Asean cannot be indifferent to Myanmar situation, has collective duty to act: PM Lee

Leaders attending the Asean summit on the Myanmar crisis in Jakarta on April 24, 2021. PHOTO: INDONESIAN PRESIDENTIAL PALACE

SINGAPORE - Asean member states have a collective duty to uphold peace, security and stability in the region, and cannot be indifferent to what is happening in Myanmar, said Prime Minister Lee Hsien Loong on Saturday (April 24).

"Silence and inaction would undermine Asean's centrality, credibility and relevance," he said.

Speaking at a meeting of fellow Asean leaders in Jakarta, PM Lee said: "Daily news reports indicate fatalities and injuries so far have cumulatively added up to hundreds, if not in the thousands. There is also a worsening shortage of food, medical supplies and energy.
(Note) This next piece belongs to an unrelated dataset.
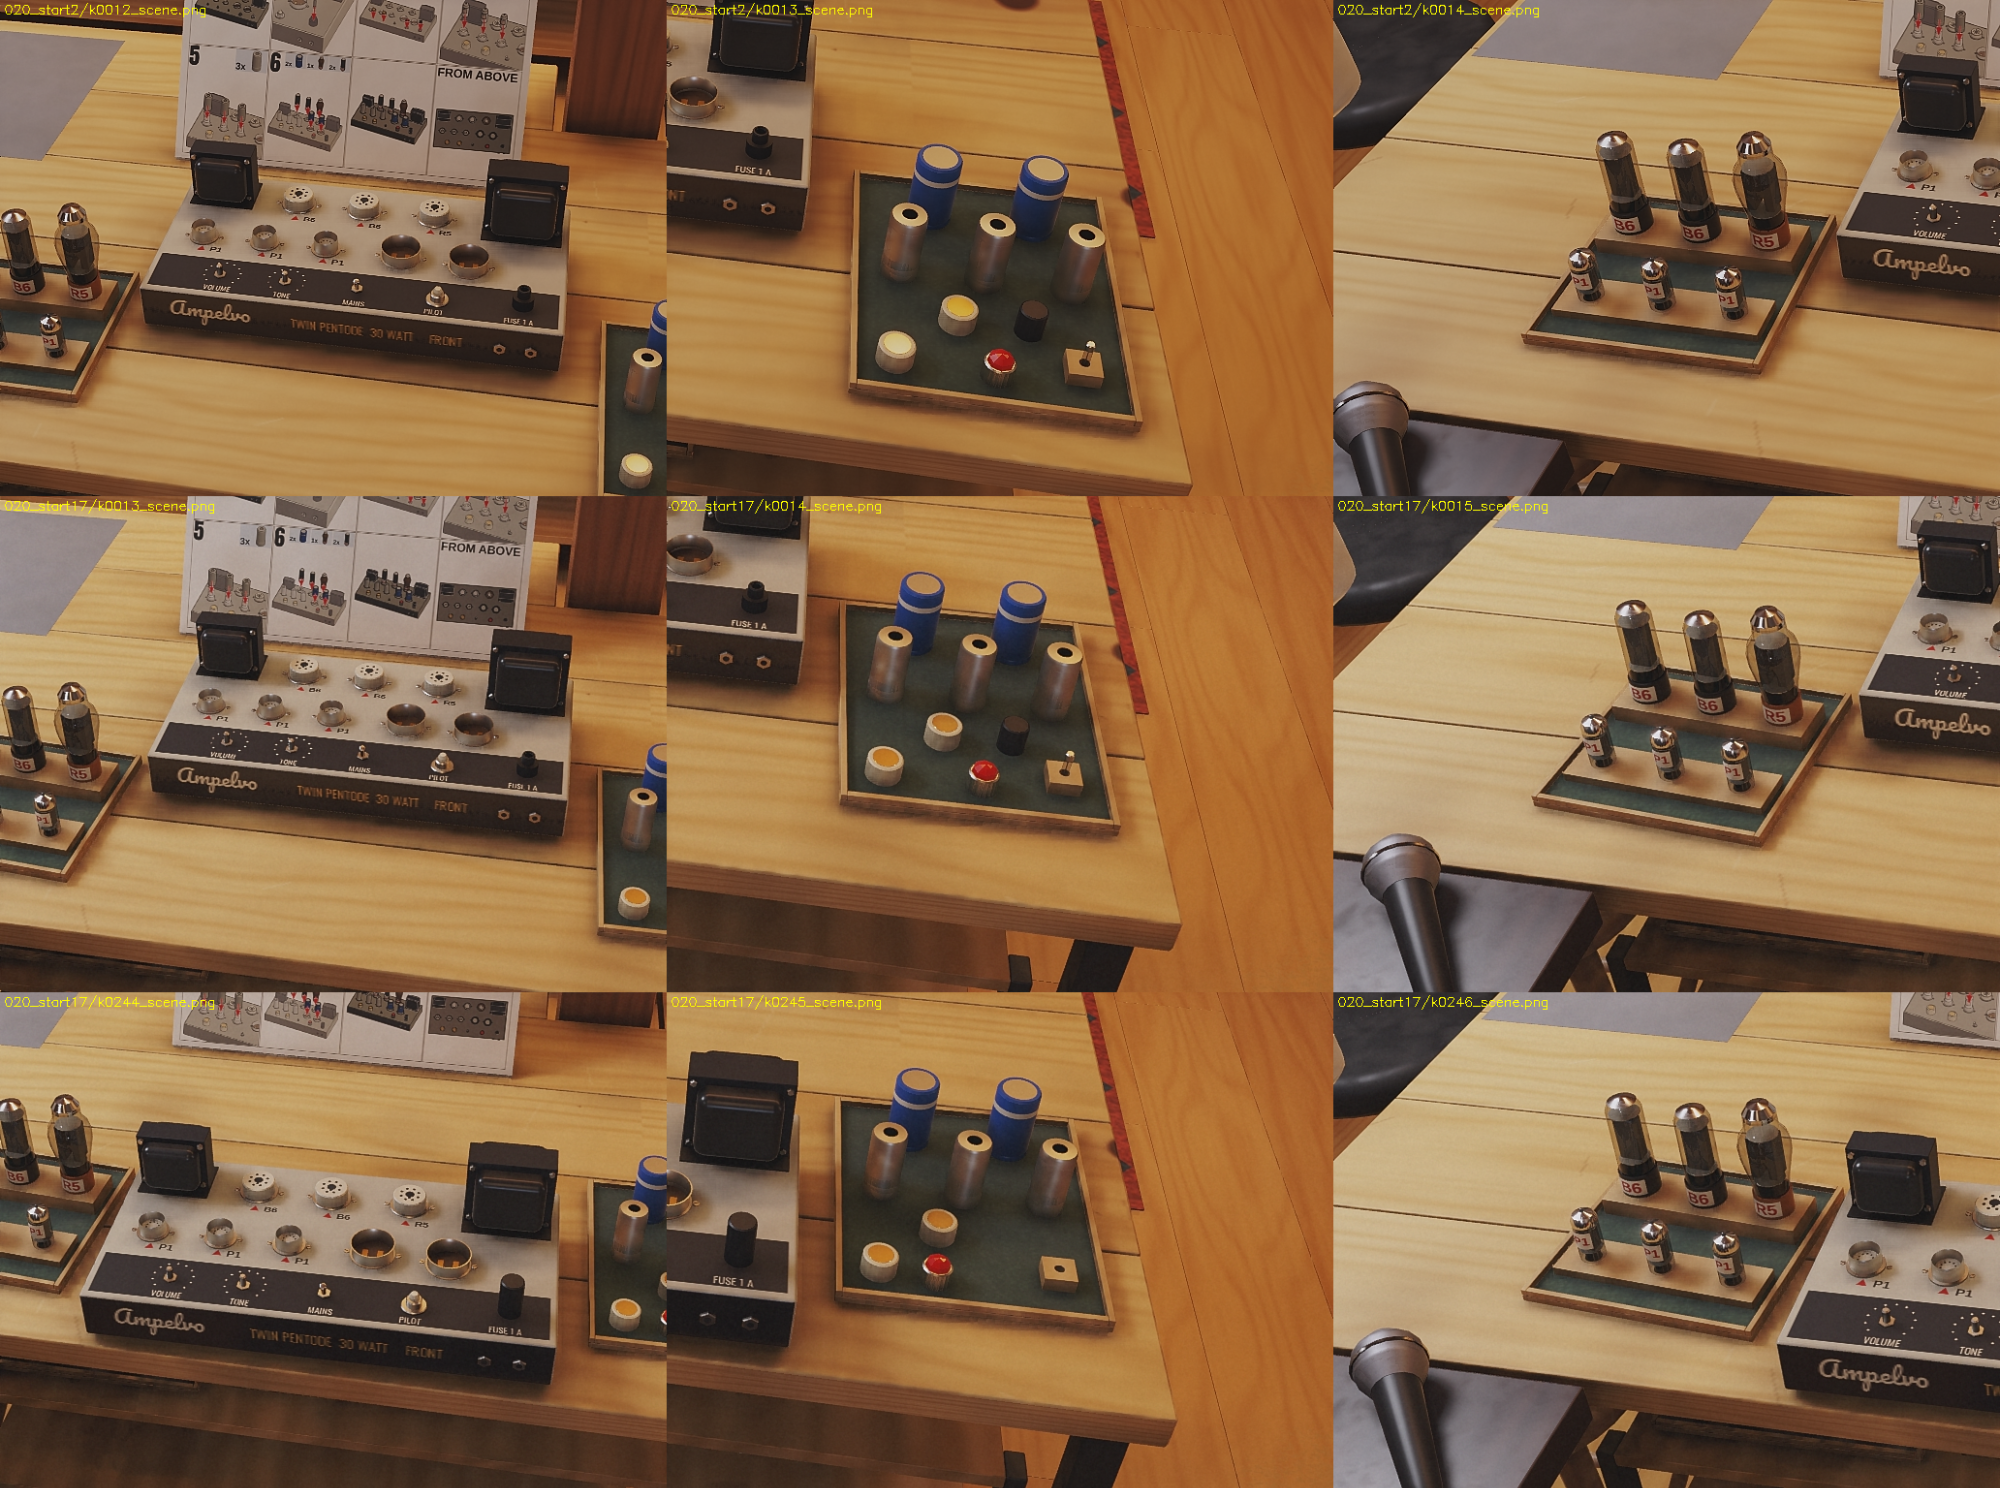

The prospect of a humanitarian disaster is unfolding before us."

Asean members would like to help Myanmar and its people resolve these problems, he stressed, adding that the international community is also watching what Asean does.

"Asean's process and our engagements with external partners must continue," he added.

Six Asean leaders were present at Saturday's meeting, as was Myanmar's de facto leader Min Aung Hlaing, to discuss the situation in Myanmar where hundreds have been killed and thousands imprisoned following a military coup on Feb 1.

Philippine President Rodrigo Duterte was represented by Foreign Affairs Secretary Teodoro Locsin Jr, while Thai PM Prayut Chan-o-cha and Laotian PM Phankham Viphavanh sent their respective foreign ministers - Mr Don Pramudwinai and Mr Saleumxay Kommasith.

PM Lee highlighted six key points for the path forward, that the other leaders made on Saturday.

1. A cessation of violence in Myanmar.

2. The release of all political detainees.

3. A resumption of political dialogue among all key stakeholders.

4. Asean having to play a constructive role.

5. Facilitating a visit by an Asean delegation.

6. Facilitating humanitarian assistance, led by Asean and involving others.

In his speech, PM Lee reiterated that Singapore strongly opposes the use of lethal force against unarmed civilians under any circumstances.

He called on the military authorities in Myanmar to exercise restraint and stop further bloodshed and violence, as well as to de-escalate the political situation by immediately releasing all political detainees - including ousted President Win Myint and State Counsellor Aung San Suu Kyi.

"This would be the first step towards the resumption of constructive dialogue among the key stakeholders, with the view of reconciliation and the return to stability in Myanmar," Mr Lee said.

The Prime Minister also noted that Asean and the wider international community - including the United Nations - have offered to help facilitate the resumption of political dialogue and national reconciliation.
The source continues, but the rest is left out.